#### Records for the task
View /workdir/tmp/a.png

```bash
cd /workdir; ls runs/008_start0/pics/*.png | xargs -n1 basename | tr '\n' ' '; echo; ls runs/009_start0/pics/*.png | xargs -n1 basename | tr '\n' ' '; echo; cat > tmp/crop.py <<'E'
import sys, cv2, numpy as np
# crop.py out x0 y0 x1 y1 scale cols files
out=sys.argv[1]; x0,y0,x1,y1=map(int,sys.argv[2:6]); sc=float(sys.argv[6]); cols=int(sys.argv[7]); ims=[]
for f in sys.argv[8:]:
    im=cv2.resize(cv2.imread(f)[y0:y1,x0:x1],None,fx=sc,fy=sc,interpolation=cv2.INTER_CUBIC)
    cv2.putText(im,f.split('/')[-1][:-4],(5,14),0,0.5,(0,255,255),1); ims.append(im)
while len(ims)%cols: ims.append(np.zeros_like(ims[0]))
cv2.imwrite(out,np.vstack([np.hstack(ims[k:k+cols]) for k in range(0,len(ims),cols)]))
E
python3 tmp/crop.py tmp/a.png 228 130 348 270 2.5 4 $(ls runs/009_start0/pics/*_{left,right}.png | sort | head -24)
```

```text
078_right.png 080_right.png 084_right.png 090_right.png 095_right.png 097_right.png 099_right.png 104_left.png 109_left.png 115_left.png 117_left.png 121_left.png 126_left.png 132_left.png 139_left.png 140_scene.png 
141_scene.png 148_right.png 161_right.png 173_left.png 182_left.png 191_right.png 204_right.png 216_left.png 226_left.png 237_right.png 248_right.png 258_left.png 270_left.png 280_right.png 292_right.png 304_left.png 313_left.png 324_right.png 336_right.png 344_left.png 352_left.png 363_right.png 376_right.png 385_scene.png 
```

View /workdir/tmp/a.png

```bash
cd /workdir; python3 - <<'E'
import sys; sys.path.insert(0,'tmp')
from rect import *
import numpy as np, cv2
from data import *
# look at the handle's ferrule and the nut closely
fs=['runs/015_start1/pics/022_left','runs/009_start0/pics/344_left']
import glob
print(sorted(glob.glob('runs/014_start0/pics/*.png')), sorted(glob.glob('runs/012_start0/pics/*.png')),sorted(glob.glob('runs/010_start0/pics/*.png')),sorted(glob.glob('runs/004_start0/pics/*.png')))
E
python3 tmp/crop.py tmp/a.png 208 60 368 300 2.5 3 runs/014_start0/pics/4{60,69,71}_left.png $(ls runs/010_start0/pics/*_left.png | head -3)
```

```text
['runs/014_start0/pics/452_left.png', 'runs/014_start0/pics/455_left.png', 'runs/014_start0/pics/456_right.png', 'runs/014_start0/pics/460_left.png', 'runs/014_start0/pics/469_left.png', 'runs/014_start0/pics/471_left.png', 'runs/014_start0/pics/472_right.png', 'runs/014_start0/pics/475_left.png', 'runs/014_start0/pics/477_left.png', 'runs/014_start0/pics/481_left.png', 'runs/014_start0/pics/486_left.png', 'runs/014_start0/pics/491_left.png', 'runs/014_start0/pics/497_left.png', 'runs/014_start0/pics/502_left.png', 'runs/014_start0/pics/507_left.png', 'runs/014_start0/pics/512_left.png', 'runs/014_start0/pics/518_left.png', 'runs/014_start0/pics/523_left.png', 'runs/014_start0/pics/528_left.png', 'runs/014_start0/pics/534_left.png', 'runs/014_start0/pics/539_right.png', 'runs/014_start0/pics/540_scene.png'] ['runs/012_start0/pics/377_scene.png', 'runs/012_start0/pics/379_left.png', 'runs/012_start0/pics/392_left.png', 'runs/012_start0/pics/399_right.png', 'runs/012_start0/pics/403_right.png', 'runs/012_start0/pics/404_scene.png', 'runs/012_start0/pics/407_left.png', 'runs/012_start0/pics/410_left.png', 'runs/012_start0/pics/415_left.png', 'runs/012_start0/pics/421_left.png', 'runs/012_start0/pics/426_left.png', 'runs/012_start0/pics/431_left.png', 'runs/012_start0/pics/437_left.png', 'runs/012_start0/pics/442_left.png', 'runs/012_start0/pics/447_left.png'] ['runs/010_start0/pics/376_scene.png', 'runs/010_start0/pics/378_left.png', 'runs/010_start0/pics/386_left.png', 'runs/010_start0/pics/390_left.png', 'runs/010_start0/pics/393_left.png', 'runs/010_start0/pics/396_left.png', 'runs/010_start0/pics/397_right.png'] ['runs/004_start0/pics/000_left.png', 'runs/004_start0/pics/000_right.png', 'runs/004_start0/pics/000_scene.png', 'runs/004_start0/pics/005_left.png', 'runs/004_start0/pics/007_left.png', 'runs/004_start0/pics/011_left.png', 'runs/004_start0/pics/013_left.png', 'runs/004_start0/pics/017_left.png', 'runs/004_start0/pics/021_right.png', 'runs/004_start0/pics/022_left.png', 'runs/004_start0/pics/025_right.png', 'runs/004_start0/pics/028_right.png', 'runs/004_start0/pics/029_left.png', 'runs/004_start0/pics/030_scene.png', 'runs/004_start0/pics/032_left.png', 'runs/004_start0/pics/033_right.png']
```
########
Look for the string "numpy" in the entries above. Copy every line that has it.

import sys, cv2, numpy as np
import numpy as np, cv2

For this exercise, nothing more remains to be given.